APS retoma fiscalização do descarte de água de lastro no Porto de Santos

Restabelecimento ocorre após liminar do Superior Tribunal de Justiça (STJ); navios devem comprovar que estão regulares para poderem atracar

Rodrigo Florentino
Publicado em 04/11/2025, às 10h54

A água para lastro serve para estabilizar navios - Divulgação/APS


A Autoridade Portuária de Santos (APS) voltou a exigir o atestado que comprova o cumprimento das regras internacionais de fiscalização do descarte da água de lastro, uma condição para navios poderem atracar no Porto de Santos, no litoral de São Paulo.

Segundo a APS, o restabelecimento ocorre após liminar do ministro Teodoro Silva Santos, do Superior Tribunal de Justiça (STJ), que reconheceu a competência do juiz Diego Câmara, da 17ª Vara Federal de Brasília.

O magistrado havia concedido segurança em mandado impetrado pela gestora do porto contra ato da Agência Nacional de Transportes Aquaviários (Antaq), que declarou nula uma norma que estabelece os procedimentos exigidos para o descarte.

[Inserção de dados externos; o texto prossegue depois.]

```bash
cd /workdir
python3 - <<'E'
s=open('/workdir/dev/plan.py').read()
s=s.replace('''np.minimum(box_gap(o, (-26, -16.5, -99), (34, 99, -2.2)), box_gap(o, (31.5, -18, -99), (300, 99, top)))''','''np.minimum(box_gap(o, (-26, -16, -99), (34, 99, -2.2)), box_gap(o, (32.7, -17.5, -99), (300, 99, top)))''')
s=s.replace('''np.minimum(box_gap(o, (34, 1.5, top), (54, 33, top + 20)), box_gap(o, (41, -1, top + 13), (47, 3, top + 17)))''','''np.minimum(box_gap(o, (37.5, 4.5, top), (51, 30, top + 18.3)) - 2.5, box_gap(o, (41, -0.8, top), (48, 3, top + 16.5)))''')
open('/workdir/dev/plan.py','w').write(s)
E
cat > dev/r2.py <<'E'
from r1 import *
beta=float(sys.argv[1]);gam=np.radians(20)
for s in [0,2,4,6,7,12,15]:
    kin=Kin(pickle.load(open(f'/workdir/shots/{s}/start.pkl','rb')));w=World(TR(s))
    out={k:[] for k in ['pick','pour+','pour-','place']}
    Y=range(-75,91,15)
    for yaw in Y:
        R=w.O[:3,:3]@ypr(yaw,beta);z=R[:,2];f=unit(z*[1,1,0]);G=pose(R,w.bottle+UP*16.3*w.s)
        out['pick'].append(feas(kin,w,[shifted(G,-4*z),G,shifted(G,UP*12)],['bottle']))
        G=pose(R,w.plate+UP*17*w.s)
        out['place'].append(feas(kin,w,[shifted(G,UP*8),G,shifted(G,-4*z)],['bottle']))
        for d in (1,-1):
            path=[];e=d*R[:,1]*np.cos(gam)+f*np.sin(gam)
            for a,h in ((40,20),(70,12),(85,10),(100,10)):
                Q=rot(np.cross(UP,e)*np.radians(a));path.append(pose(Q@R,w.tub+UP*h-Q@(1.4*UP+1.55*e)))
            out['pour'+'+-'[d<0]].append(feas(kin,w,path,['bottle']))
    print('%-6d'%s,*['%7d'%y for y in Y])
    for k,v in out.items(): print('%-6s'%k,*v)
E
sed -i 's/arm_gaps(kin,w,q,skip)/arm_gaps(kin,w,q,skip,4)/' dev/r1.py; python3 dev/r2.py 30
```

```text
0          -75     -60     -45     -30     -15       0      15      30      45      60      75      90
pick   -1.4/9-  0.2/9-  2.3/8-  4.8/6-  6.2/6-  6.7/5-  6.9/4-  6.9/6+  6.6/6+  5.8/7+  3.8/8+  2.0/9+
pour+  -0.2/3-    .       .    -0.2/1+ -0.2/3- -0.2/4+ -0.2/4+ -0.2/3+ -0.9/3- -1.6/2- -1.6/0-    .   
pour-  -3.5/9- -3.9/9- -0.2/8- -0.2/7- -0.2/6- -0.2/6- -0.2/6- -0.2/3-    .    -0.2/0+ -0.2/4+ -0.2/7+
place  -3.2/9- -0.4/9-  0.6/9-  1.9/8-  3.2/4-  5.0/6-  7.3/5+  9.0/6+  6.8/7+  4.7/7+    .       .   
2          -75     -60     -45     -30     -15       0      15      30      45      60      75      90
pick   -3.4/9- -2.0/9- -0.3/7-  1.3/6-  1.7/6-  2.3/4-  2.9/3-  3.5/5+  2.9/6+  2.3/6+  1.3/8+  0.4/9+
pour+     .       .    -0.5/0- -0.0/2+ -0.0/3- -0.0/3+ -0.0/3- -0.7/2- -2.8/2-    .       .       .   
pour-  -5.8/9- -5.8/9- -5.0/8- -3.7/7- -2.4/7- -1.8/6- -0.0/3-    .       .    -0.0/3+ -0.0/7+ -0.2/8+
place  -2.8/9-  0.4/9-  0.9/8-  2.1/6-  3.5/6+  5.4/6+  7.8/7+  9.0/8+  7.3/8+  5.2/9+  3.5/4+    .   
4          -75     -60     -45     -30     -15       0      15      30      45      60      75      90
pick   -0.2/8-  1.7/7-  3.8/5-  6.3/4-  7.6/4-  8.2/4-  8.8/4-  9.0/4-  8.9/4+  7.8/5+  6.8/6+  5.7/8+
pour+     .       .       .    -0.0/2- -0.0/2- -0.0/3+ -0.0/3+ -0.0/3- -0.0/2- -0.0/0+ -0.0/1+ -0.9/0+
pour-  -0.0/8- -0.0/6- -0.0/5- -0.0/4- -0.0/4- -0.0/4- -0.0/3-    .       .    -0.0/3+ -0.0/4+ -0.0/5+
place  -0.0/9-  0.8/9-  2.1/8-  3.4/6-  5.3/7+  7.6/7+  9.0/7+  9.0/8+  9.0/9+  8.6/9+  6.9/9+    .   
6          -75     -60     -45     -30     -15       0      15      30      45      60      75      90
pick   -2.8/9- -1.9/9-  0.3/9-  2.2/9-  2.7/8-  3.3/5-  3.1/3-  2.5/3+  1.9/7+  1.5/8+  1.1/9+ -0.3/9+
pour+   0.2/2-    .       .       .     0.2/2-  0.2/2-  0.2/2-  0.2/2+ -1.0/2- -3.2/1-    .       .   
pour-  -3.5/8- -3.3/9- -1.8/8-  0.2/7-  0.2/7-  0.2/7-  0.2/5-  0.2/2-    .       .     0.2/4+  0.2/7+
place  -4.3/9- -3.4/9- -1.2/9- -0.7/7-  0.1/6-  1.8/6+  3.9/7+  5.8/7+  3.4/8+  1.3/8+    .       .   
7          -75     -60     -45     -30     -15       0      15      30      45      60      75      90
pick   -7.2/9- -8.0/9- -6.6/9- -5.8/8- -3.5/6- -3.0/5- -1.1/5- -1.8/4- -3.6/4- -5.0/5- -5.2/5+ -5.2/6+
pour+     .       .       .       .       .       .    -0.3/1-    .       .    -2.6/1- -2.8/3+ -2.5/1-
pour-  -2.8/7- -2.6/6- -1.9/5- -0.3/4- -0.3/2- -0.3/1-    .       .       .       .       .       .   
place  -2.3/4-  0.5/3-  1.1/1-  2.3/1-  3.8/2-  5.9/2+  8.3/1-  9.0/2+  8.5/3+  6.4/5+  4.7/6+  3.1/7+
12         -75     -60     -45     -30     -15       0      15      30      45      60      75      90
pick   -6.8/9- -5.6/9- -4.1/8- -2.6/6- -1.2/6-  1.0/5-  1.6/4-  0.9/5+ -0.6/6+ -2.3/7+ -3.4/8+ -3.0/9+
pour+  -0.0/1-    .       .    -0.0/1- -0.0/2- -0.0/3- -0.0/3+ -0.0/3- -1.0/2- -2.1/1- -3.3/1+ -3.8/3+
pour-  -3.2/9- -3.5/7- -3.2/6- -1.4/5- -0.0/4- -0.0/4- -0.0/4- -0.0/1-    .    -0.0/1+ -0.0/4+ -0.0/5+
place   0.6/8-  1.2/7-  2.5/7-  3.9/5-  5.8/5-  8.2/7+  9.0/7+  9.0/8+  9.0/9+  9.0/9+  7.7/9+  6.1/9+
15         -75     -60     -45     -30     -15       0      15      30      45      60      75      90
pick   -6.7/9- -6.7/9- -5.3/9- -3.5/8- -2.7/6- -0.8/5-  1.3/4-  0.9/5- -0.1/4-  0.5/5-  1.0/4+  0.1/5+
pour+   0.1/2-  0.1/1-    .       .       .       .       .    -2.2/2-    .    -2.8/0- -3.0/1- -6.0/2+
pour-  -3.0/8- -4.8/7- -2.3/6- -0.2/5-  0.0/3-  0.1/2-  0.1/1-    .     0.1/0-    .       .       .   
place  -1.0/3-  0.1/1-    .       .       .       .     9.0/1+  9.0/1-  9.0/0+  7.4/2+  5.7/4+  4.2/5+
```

Questão teve início com determinação da Antaq - Reprodução/gov.br


O que é água de lastro

Segundo a Marinha do Brasil, a água de lastro garante a estabilidade da embarcação. O conteúdo é armazenado em tanques para aumentar a segurança, auxiliar a propulsão e atuar como contrapeso. No passado, essa estabilização era feita com lastro sólido, como pedras e metais.

Com o avanço do transporte marítimo e a construção de navios de aço, a água passou a substituir esses materiais por razões de eficiência, disponibilidade e menor custo.

O que a APS busca é o cumprimento da convenção internacional, que coíbe o descarte irregular de água de lastro em mar aberto, estuários, enseadas e baías da Baixada Santista.



Conteúdo é armazenado em tanques - Reprodução/UFU

Objetivo

A meta é reduzir o risco de bioinvasão e de contaminação ambiental associadas ao transporte de organismos, resíduos e patógenos na água de lastro.

De acordo com a APS, espécies exóticas sem predadores naturais podem se reproduzir rapidamente, competir com a fauna local e gerar desequilíbrios ecológicos.

Além disso, bactérias e outros agentes patogênicos podem ser levados de uma região a outra com o despejo da água contaminada.



Adaptação

A APS informou que, neste primeiro momento, não haverá multa para permitir a adequação dos armadores.

A fiscalização previne danos ambientais por espécies exóticas e nocivas à vida marinha e ao meio ambiente. Por enquanto, não haverá aplicação de multas para que os armadores possam se adequar à norma vigente”, afirmou Sidnei Aranha, superintendente de Meio Ambiente da APS.

Como funcionará

O procedimento exige que o armador apresente o atestado antes da atracação. A partir daí, a APS aciona um sistema remoto credenciado de fiscalização, que utiliza inteligência artificial, GPS e outras tecnologias para verificar se a troca e o descarte de água ocorreram nas áreas permitidas ou se foi empregado sistema de filtragem.